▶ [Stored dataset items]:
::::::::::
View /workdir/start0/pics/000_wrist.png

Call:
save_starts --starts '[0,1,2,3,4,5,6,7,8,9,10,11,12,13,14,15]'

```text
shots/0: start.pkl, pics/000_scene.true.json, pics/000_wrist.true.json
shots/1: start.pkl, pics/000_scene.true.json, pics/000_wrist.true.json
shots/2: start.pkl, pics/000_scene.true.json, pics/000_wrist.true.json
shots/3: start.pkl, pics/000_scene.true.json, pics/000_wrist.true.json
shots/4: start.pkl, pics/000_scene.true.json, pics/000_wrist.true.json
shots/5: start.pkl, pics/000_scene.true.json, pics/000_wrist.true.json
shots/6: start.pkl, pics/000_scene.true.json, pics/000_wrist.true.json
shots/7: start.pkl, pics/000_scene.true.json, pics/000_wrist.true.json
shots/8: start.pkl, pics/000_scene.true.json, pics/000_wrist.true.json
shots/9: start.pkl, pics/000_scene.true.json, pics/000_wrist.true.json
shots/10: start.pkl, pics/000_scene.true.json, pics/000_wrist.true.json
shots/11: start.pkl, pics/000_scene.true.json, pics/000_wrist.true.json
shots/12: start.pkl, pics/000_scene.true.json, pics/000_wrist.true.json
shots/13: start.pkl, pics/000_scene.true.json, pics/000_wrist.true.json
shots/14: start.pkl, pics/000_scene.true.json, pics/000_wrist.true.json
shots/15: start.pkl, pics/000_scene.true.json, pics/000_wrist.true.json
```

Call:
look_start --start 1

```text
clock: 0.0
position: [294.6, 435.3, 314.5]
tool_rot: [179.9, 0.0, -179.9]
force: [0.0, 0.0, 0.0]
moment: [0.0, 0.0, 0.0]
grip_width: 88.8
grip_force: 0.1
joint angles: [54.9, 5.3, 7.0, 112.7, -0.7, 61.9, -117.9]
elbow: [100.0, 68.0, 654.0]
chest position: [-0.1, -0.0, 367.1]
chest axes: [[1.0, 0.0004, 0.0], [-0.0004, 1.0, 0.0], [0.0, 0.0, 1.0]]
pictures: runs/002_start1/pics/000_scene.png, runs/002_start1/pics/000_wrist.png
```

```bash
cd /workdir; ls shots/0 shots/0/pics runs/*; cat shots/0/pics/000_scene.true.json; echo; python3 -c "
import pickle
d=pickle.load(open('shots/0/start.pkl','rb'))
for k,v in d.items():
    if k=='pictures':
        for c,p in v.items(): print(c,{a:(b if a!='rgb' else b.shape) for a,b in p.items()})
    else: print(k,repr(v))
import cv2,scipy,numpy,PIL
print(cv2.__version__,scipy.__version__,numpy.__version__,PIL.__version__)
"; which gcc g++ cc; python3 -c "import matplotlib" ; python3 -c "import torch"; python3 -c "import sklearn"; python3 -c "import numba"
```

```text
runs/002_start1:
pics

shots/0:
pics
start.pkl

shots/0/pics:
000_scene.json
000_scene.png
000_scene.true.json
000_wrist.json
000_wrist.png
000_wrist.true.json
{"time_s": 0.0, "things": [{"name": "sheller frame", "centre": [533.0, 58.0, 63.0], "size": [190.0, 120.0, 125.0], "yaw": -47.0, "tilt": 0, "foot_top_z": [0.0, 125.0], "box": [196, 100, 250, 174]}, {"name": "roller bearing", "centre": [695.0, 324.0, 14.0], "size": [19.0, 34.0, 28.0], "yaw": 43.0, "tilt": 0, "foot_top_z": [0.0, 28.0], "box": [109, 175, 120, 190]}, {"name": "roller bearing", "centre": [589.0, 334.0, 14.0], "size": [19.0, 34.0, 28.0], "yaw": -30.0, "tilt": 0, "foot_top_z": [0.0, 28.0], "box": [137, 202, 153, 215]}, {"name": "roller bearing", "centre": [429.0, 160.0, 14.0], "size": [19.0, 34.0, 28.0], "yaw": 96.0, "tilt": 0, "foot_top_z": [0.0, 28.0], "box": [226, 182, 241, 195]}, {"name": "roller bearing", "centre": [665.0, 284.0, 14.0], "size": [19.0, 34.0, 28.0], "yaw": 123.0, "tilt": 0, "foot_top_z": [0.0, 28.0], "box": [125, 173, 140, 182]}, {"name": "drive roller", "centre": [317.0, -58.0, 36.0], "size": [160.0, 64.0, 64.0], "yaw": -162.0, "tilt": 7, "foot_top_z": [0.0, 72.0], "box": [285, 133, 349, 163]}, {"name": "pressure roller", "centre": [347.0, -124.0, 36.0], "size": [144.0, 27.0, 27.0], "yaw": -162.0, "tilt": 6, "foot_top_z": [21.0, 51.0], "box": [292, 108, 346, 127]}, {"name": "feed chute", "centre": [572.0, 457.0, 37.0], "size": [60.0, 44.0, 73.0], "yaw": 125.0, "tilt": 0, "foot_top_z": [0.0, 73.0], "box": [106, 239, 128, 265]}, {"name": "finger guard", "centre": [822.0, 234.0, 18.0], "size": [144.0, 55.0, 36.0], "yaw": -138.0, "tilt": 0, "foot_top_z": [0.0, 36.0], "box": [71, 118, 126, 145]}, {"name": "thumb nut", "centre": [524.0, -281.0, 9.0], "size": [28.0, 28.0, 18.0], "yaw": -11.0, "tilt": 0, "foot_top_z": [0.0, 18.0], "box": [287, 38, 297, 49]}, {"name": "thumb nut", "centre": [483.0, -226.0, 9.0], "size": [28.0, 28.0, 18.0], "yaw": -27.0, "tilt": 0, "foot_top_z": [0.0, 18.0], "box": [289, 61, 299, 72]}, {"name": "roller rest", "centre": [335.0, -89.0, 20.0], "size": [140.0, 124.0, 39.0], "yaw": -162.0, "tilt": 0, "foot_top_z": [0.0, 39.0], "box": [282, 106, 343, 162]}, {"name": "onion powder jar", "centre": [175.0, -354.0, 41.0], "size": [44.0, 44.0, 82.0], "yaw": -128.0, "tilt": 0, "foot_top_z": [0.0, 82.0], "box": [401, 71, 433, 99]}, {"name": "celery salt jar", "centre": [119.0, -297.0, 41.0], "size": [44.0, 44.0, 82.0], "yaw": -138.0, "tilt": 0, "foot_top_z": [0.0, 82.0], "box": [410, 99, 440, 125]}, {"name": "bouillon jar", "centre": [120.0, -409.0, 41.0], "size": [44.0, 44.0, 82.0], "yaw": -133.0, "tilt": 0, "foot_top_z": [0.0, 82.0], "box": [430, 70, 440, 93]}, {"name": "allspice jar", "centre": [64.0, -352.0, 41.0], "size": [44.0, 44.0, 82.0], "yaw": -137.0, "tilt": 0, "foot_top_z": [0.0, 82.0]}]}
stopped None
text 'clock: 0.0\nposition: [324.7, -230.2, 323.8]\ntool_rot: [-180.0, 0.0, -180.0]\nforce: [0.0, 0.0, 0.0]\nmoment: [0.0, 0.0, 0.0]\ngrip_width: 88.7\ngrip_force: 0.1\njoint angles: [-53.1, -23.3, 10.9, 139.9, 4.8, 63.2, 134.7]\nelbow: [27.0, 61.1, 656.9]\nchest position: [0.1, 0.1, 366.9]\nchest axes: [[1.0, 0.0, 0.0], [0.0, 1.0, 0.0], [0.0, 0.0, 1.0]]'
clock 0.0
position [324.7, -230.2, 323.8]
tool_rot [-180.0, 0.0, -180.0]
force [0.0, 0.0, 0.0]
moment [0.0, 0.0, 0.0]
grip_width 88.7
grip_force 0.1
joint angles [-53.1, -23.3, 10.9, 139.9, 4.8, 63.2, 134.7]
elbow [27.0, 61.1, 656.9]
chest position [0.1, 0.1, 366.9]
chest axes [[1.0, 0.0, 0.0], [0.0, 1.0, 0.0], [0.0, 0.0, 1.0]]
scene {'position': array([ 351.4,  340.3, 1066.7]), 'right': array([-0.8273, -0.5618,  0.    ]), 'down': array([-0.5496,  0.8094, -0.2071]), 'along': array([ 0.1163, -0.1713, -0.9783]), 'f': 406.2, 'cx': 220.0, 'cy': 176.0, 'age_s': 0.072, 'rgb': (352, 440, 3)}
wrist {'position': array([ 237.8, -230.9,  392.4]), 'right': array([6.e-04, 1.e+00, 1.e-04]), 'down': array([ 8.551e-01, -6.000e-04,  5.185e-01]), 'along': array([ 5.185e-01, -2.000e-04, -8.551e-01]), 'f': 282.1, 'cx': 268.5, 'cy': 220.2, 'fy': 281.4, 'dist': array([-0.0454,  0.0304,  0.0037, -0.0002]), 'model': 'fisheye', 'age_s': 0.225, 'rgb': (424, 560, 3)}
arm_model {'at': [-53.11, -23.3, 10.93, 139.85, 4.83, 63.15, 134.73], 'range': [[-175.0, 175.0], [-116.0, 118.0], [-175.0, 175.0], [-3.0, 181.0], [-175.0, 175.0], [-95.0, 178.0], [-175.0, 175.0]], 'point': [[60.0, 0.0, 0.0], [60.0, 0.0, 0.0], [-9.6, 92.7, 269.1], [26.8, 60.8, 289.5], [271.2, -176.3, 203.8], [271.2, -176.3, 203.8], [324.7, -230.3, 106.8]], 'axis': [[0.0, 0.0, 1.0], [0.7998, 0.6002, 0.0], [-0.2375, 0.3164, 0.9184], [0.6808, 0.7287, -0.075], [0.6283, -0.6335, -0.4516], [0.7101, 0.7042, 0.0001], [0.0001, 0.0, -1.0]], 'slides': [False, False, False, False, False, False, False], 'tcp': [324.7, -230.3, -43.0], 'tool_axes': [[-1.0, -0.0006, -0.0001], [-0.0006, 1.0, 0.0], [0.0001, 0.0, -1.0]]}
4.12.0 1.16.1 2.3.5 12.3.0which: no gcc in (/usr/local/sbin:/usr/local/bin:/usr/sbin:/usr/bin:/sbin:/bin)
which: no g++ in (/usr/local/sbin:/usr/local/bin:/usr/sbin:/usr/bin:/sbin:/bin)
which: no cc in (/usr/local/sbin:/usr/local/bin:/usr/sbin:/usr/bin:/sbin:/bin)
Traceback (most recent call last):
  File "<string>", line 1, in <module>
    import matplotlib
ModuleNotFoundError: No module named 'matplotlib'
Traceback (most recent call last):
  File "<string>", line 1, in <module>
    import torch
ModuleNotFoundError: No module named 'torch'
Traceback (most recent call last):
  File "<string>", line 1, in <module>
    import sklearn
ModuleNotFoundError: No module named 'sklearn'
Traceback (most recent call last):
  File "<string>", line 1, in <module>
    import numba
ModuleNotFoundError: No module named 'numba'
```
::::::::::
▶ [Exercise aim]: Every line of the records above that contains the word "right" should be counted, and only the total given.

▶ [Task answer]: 2